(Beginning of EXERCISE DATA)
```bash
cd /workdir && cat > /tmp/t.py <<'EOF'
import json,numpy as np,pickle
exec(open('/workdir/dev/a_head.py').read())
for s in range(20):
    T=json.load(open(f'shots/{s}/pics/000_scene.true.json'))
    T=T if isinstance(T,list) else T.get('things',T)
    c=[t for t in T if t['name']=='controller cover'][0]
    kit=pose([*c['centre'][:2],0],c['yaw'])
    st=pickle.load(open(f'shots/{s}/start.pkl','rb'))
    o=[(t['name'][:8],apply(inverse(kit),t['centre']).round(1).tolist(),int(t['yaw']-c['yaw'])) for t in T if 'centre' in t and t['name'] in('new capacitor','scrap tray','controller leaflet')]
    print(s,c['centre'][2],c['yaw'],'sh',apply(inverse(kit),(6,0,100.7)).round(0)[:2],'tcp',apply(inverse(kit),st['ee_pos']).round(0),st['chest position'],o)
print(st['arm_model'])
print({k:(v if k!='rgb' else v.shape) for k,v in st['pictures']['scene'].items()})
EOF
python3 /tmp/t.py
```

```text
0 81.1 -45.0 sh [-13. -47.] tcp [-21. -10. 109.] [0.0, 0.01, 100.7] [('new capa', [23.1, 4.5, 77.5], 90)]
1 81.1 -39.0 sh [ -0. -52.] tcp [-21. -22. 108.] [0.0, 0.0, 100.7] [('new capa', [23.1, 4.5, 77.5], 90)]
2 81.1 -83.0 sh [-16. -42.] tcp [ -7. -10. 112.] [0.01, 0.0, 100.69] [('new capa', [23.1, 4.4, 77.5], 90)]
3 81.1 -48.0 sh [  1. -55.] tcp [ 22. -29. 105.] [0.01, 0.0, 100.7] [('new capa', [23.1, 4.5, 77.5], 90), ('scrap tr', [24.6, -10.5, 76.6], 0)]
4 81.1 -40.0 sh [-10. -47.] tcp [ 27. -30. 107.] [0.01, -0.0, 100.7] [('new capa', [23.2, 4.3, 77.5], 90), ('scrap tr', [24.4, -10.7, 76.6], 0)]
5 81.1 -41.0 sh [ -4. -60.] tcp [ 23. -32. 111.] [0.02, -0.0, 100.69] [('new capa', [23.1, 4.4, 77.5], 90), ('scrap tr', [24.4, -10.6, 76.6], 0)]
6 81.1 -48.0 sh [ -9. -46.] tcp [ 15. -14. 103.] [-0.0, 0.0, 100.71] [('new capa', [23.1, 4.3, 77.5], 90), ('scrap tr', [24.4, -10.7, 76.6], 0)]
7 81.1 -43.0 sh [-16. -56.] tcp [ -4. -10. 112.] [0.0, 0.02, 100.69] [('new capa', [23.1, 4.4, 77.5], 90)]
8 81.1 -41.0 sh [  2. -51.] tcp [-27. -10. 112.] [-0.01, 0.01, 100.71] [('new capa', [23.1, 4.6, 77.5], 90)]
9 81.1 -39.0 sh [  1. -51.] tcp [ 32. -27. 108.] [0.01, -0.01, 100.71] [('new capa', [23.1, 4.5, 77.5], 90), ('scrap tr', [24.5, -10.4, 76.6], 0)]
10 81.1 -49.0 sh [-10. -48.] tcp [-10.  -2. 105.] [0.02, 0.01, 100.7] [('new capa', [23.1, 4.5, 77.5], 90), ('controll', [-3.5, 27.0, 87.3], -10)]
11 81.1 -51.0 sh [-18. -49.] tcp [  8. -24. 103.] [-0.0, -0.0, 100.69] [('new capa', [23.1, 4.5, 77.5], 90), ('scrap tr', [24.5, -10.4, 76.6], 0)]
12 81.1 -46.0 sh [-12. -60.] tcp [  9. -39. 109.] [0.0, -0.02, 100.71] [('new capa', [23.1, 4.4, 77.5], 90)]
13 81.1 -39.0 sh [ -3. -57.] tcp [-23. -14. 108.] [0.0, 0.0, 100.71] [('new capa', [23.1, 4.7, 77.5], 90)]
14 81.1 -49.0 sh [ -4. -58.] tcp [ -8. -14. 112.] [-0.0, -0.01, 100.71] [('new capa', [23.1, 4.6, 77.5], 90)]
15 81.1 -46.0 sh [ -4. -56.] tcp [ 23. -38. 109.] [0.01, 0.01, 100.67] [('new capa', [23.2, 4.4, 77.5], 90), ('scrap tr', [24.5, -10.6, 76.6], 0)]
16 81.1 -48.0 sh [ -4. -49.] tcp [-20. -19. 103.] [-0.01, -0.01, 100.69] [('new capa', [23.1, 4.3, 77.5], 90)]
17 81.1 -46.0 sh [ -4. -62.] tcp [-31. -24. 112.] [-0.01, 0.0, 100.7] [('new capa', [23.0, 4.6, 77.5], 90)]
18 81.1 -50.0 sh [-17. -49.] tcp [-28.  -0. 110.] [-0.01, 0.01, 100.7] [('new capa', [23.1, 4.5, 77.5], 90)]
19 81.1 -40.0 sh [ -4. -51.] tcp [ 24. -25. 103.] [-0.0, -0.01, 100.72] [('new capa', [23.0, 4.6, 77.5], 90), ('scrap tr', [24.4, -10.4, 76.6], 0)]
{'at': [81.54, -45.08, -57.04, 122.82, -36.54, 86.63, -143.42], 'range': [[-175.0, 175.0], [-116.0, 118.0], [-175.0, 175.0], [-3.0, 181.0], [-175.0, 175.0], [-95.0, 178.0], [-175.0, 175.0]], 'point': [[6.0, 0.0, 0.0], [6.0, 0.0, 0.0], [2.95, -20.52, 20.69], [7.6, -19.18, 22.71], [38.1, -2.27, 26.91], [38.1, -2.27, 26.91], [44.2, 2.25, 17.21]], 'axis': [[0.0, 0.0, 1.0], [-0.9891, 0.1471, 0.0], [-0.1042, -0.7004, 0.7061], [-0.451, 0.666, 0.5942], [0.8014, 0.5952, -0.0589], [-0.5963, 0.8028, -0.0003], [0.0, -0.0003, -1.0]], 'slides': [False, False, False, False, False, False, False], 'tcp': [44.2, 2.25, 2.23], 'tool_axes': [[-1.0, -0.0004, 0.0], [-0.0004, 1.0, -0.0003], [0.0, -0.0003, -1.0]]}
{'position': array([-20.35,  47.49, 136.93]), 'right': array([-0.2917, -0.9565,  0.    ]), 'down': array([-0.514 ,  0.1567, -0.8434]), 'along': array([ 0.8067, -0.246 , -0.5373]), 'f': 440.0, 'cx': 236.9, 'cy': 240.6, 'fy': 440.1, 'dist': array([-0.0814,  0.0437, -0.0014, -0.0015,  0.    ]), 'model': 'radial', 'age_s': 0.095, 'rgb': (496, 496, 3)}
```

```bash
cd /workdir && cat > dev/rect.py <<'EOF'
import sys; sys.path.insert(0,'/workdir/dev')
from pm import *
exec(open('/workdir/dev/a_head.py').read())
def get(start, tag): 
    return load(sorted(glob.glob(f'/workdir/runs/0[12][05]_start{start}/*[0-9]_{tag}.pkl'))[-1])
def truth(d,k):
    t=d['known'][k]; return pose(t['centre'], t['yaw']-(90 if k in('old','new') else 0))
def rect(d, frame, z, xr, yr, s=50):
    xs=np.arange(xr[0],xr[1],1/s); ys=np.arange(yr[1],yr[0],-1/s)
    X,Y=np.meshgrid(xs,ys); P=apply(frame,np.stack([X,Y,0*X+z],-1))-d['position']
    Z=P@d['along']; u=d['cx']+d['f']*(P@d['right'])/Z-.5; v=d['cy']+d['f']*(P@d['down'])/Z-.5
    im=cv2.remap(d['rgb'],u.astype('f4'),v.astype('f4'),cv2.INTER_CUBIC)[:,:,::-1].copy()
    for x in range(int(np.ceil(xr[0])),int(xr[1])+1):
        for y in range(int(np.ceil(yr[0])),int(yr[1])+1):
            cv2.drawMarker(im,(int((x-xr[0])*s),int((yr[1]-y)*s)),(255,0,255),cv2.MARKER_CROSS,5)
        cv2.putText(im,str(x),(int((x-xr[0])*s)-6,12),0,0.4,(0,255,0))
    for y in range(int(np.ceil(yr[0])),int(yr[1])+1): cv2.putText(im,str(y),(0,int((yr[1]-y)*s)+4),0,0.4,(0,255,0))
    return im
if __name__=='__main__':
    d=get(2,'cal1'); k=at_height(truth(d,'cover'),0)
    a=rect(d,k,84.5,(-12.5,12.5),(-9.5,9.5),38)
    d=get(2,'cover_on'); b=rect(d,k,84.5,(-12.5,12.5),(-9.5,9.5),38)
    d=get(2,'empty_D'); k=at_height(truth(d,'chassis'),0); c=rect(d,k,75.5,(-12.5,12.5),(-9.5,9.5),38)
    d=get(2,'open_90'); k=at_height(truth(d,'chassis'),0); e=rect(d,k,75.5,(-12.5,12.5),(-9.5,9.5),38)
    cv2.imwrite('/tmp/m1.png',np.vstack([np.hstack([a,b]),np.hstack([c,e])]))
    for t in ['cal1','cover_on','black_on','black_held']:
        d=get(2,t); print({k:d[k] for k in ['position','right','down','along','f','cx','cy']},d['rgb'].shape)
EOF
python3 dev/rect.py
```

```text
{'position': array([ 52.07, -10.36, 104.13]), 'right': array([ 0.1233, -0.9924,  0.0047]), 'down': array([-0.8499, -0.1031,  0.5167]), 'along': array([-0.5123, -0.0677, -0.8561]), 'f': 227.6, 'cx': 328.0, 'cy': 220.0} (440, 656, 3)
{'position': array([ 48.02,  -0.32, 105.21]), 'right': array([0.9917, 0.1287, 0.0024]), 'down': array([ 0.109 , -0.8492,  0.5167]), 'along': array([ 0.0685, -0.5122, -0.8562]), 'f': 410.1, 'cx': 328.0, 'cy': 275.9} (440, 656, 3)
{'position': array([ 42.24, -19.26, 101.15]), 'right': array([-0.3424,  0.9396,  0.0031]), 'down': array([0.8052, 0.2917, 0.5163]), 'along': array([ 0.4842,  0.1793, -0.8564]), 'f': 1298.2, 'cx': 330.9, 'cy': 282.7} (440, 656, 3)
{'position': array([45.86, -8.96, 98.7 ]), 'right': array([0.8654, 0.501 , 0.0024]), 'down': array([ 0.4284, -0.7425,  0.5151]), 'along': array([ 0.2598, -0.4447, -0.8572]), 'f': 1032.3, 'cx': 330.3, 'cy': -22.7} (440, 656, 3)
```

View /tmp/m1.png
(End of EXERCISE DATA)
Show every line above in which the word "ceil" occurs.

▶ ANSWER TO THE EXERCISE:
    for x in range(int(np.ceil(xr[0])),int(xr[1])+1):
        for y in range(int(np.ceil(yr[0])),int(yr[1])+1):
    for y in range(int(np.ceil(yr[0])),int(yr[1])+1): cv2.putText(im,str(y),(0,int((yr[1]-y)*s)+4),0,0.4,(0,255,0))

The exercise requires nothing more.